Quest’anno i vincitori in un certo senso si sono autoimposti. Nella narrativa Cognetti è arrivato con una forza davvero dirompente. Sembrava il libro scritto per vincere il Premio ITAS del Libro di Montagna. Ci sono stati altri bei libri di narrativa, come quello di Nicolussi Golo e quello di Marco Albino Ferrari, però quello di Cognetti è talmente centrato, è talmente scritto con maestria che la decisione è stata presa all’unanimità, cosa che non si era mai verificata nelle edizioni precedenti.

E per quanto riguarda i libri di Diego Leoni e Margi Preus?

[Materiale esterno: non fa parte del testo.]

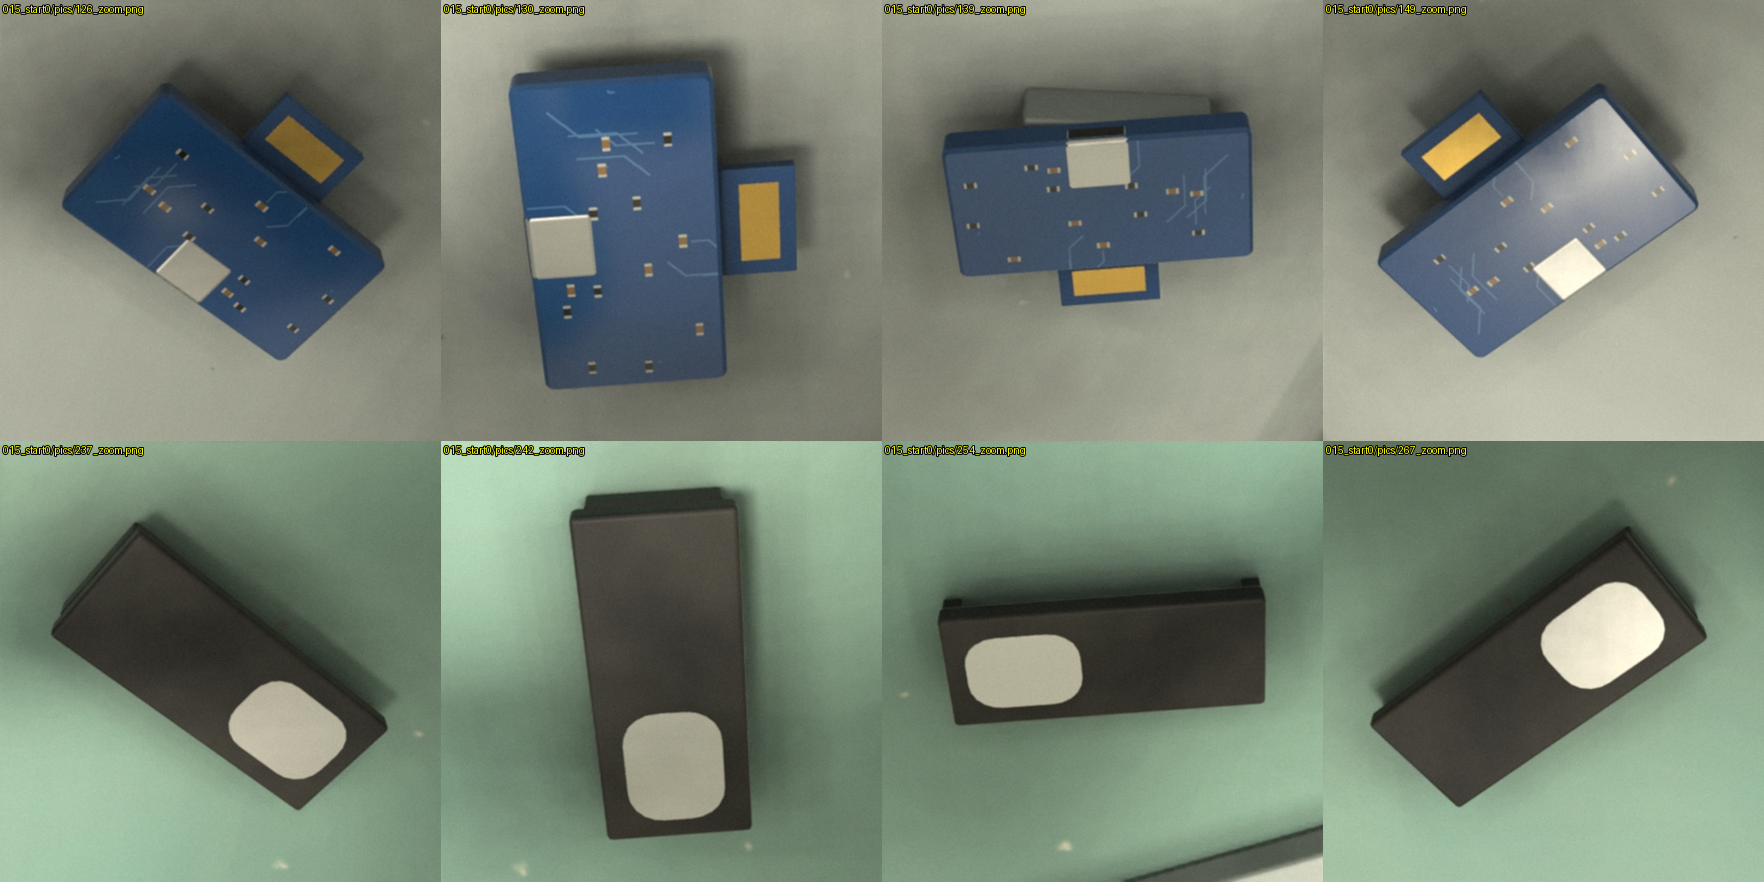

Io personalmente sono un appassionato di storie del nostro paese e ho trovato “La guerra verticale” un libro grandioso. È un testo che ha il merito di dare voce da un lato ai documenti ufficiali dello Stato Maggiore italiano e dello Stato Maggiore austroungarico, dall’altro entra nella microstoria con le memorie della ragazzina adolescente al primo amore che si trova separata da tutto ciò che ha conosciuto fino a quel momento. Leoni racconta un mondo che è stato lacerato, una guerra combattuta tra comunità che interagivano quotidianamente tra loro fino a un momento prima dello scoppio del conflitto. Insomma, quello di Leoni è un libro che tiene insieme un’analisi molto lucida della grande storia con la microstoria che da Jacques Le Goff in poi è diventata la narrazione autentica delle storie dell’umanità. Per quanto riguarda Margi Preus e il suo romanzo, per la seconda volta consecutiva il Premio ITAS, dopo Sofia Gallo, si trova a premiare un libro che ha il merito di raccontare le vite dei più giovani durante la guerra, parlando dei popoli europei che si sono trovati il tallone dell’occupazione nazista, in particolare i norvegesi. E quindi è un libro che secondo me ha un valore etico per i ragazzi. In un’epoca in cui sembra che i ragazzi non debbano scegliere niente che non sia attinente alla loro condizione privata, Margi Preus mette in scena giovani che hanno dovuto fare delle scelte importanti.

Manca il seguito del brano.